Kritsky, who also serves as editor of the journal American Entomologist and has published five books and more than 100 papers on insect evolution, beekeeping history, Egyptology, and Charles Darwin, said that although many people have discussed the possibility of eating the insects, he’d prefer not to — not because of the taste or anything, but because they are an endangered species.
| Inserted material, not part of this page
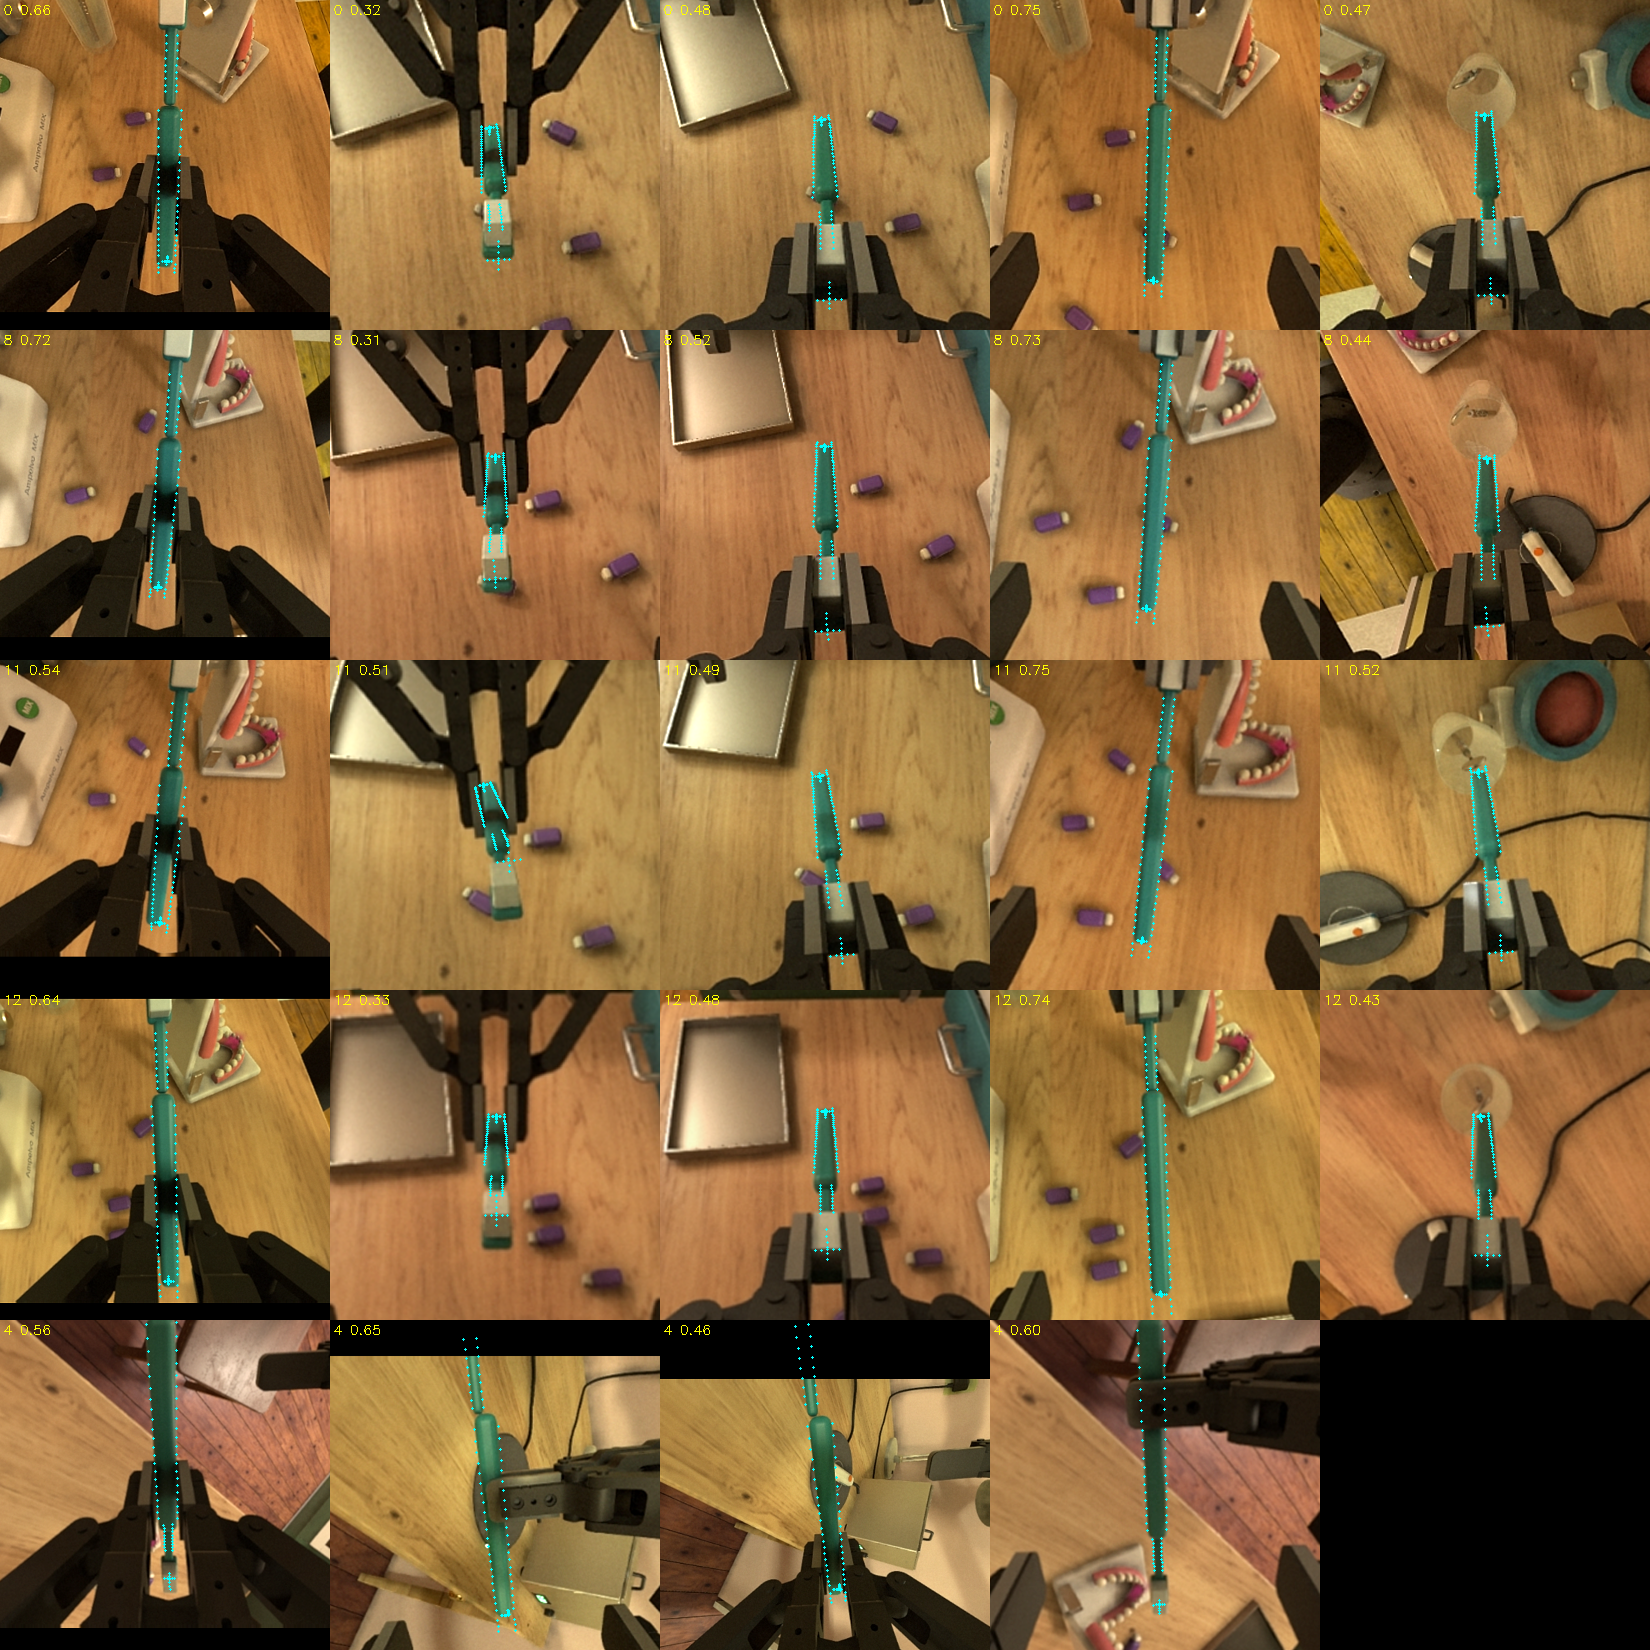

In that respect, Kritsky, who is not Catholic, respects Pope Francis’ frequently expressed concern for the environment.

Besides, there are plenty of other animals that will indulge, according to Cicada Mania.

“Cicadas provide a link in the food chain between trees and critters, which I’ll define as any animal that will eat a cicada,” says the website, which is maintained by bug enthusiast Dan Mozgai. “Critters love cicadas, and a 17-year cicada emergence is the single greatest feast of their lives. It’s like 17 years of Christmas, Thanksgiving, and birthday parties rolled into one incredible month.” The website adds:

Trees feed off the sun and nutrients in the soil, cicadas feed off the trees, critters eat cicadas, and alpha predators (wolves, foxes, bears, cats, game fish, people) eat critters. The massive release of food and energy that comes from a cicada emergence results in an explosion of critter populations, which in turn results in a boon for alpha predators as well. …

Cicadas also do the trees a service by dying and releasing a vast amount of nutrients back into the soil. When the cicadas die, it’s like dumping bags of fertilizer around the roots of the trees. The extra nutrients should result in a spurt in tree growth and seed production the following spring, which would result in an increase in tree populations (and acorns, which critters love to eat).